Deserno, L., Huys, Q. J. M., Boehme, R., Buchert, R., Heinze, H.-J., Grace, A. A., et al. (2015). Ventral striatal dopamine reflects behavioral and neural signatures of model-based control during sequential decision making. Proceedings of the National Academy of Sciences of the United States of America, 112(5), 1595-1600. doi:10.1073/pnas.1417219112.

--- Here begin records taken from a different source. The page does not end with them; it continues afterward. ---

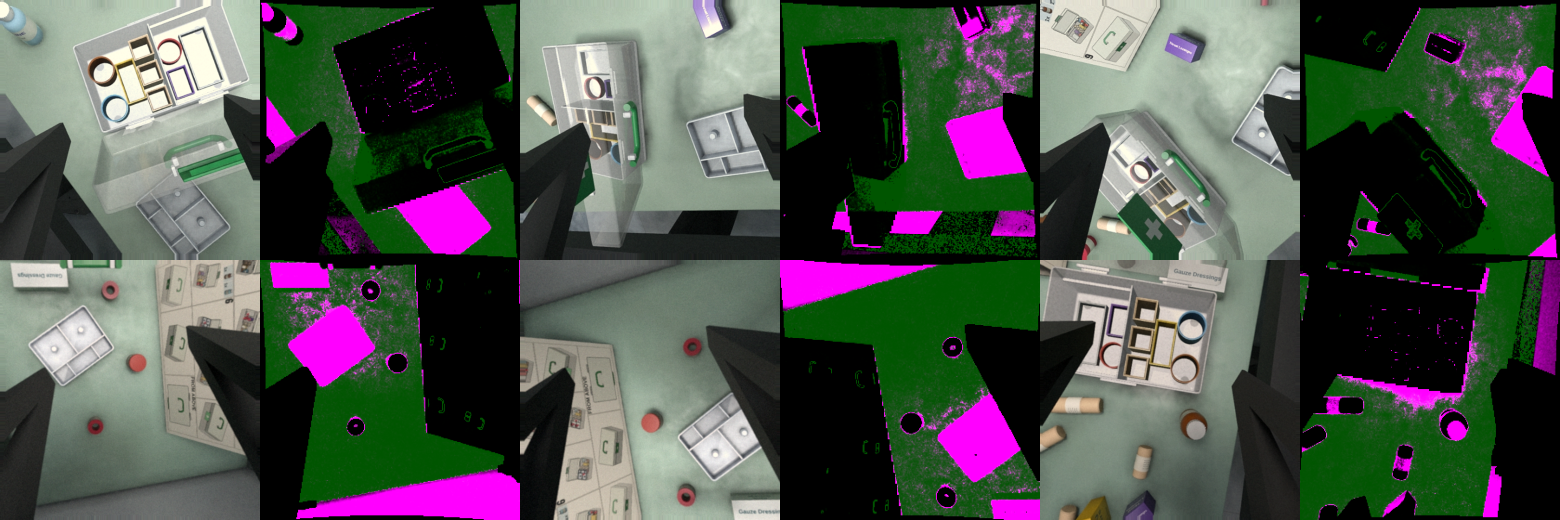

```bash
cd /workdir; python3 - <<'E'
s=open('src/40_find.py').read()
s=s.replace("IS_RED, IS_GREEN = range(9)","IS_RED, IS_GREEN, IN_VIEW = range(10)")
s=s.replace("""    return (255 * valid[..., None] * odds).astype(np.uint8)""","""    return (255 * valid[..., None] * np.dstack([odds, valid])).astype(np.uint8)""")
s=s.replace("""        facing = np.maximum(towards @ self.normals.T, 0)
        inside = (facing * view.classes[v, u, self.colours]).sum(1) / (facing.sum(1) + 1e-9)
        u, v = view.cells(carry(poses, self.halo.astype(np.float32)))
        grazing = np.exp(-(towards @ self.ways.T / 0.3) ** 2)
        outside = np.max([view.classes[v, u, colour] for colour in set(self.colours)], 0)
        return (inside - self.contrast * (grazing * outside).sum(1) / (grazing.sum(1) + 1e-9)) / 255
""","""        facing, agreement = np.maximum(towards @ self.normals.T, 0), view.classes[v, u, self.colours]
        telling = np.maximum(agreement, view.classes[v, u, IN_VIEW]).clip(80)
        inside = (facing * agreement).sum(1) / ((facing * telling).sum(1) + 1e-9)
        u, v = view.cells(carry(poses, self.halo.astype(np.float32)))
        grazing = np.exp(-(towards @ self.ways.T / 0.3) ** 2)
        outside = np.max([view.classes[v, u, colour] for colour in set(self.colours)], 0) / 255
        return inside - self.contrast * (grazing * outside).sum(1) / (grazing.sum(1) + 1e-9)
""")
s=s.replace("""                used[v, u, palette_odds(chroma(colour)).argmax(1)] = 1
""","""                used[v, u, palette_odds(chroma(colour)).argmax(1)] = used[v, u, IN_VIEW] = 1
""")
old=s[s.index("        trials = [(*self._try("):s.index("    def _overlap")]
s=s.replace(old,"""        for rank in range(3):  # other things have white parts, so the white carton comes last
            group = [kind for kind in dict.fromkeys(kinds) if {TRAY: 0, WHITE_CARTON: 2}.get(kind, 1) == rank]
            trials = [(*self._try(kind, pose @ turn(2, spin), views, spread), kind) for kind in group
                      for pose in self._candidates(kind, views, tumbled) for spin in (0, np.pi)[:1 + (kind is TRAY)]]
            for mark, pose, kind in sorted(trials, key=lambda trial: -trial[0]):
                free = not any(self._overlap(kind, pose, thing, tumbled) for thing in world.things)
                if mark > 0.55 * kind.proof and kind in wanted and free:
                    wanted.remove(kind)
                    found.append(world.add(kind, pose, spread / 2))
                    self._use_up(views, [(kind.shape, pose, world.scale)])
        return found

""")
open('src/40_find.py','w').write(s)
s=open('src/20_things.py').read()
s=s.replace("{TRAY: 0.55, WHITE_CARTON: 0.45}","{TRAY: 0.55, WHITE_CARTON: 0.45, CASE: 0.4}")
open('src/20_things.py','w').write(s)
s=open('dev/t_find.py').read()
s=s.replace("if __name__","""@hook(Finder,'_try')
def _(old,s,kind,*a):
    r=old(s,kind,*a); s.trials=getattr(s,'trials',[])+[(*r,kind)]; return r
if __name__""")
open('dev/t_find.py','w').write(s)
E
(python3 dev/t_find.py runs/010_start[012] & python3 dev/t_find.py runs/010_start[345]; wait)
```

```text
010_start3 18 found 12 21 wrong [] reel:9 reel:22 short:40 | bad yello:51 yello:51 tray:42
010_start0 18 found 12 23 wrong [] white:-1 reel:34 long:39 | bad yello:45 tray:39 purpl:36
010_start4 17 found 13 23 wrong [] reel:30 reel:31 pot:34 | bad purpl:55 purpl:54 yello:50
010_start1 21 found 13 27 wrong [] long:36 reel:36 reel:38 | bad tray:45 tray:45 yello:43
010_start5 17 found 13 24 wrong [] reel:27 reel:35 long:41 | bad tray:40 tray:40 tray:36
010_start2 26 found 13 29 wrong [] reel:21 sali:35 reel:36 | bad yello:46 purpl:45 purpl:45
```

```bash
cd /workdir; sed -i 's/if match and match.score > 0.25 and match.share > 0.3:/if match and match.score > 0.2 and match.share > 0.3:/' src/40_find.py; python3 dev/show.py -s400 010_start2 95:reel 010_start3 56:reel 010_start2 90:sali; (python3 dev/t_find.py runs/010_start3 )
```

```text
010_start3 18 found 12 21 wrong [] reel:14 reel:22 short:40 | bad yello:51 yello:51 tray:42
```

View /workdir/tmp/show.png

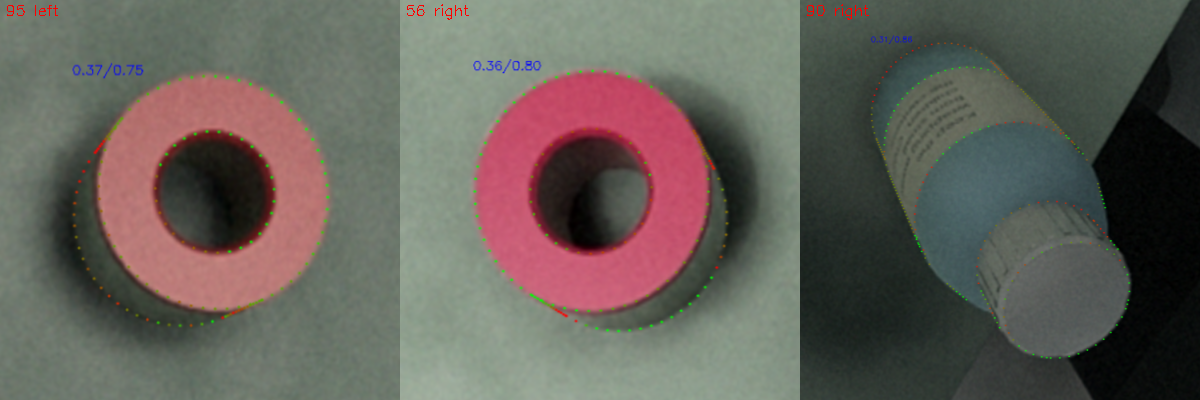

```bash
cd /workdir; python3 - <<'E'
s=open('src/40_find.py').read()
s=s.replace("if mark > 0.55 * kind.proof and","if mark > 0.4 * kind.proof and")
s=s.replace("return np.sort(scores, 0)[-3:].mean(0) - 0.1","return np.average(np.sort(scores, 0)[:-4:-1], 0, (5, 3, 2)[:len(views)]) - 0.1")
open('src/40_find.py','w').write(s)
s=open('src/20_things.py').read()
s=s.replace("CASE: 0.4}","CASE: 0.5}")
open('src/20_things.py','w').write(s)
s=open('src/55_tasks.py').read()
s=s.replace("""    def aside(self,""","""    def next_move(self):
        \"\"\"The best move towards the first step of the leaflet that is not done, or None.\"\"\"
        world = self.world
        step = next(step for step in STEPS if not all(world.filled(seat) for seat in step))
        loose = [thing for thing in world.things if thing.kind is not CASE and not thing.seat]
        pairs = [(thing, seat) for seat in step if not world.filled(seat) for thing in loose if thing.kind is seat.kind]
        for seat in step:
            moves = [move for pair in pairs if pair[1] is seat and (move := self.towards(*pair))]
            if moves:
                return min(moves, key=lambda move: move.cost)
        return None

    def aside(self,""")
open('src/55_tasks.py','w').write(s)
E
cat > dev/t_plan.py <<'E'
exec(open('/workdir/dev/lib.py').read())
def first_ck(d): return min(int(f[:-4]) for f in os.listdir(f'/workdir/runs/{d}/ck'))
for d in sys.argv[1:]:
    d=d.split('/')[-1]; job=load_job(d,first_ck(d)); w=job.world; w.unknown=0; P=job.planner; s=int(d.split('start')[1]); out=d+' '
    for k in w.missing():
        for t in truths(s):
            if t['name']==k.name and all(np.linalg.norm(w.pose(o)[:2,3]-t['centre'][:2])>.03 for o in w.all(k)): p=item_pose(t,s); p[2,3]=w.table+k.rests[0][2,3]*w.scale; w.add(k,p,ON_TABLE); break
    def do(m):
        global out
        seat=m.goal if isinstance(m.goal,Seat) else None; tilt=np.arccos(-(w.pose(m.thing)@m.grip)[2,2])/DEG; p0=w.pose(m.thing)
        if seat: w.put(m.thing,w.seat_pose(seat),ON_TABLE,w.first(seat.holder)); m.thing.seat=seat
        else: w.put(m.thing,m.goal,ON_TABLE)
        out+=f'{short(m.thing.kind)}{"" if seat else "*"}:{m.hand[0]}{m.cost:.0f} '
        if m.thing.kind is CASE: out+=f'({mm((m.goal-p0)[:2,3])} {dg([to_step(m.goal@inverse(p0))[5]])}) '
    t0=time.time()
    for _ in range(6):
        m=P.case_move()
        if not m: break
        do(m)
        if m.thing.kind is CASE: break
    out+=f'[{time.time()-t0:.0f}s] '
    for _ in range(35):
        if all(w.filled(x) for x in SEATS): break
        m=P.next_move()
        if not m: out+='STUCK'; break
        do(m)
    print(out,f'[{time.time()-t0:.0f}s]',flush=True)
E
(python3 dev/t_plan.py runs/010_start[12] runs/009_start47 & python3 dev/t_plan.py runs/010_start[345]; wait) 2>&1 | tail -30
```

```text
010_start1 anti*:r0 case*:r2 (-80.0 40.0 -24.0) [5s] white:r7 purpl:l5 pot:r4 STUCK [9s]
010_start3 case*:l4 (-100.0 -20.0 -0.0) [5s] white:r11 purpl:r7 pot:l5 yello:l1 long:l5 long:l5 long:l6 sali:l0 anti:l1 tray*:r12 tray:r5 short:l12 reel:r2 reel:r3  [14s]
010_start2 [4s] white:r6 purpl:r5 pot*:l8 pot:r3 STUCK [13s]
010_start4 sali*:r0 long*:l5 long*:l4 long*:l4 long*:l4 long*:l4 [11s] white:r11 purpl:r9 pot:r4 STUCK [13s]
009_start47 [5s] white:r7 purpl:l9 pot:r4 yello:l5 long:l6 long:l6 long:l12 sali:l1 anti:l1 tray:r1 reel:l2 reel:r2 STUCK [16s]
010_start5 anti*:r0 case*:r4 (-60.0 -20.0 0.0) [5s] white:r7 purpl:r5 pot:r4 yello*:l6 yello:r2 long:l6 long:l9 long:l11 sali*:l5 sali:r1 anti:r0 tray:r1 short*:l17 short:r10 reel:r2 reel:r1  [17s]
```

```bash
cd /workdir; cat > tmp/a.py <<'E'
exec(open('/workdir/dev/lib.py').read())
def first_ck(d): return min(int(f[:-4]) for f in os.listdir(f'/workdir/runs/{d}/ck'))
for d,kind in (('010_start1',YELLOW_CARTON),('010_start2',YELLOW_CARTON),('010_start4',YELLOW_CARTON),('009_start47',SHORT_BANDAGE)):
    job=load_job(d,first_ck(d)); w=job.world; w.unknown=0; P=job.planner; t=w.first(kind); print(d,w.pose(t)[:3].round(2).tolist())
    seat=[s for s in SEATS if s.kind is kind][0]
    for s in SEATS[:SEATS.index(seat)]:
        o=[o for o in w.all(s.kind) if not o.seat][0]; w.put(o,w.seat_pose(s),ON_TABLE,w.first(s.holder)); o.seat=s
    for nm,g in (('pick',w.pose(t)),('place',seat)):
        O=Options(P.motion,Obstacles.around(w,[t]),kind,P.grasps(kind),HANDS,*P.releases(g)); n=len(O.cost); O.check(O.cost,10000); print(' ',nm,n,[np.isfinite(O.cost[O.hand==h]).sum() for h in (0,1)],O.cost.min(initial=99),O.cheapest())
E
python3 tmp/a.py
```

Cite as: https://hdl.handle.net/11858/00-001M-0000-0024-61D3-3
Abstract
Dual system theories suggest that behavioral control is parsed between a deliberative “model-based” and a more reflexive “model-free” system. A balance of control exerted by these systems is thought to be related to dopamine neurotransmission. However, in the absence of direct measures of human dopamine, it remains unknown whether this reflects a quantitative relation with dopamine either in the striatum or other brain areas. Using a sequential decision task performed during functional magnetic resonance imaging, combined with striatal measures of dopamine using [18F]DOPA positron emission tomography, we show that higher presynaptic ventral striatal dopamine levels were associated with a behavioral bias toward more model-based control. Higher presynaptic dopamine in ventral striatum was associated with greater coding of model-based signatures in lateral prefrontal cortex and diminished coding of model-free prediction errors in ventral striatum. Thus, interindividual variability in ventral striatal presynaptic dopamine reflects a balance in the behavioral expression and the neural signatures of model-free and model-based control. Our data provide a novel perspective on how alterations in presynaptic dopamine levels might be accompanied by a disruption of behavioral control as observed in aging or neuropsychiatric diseases such as schizophrenia and addiction.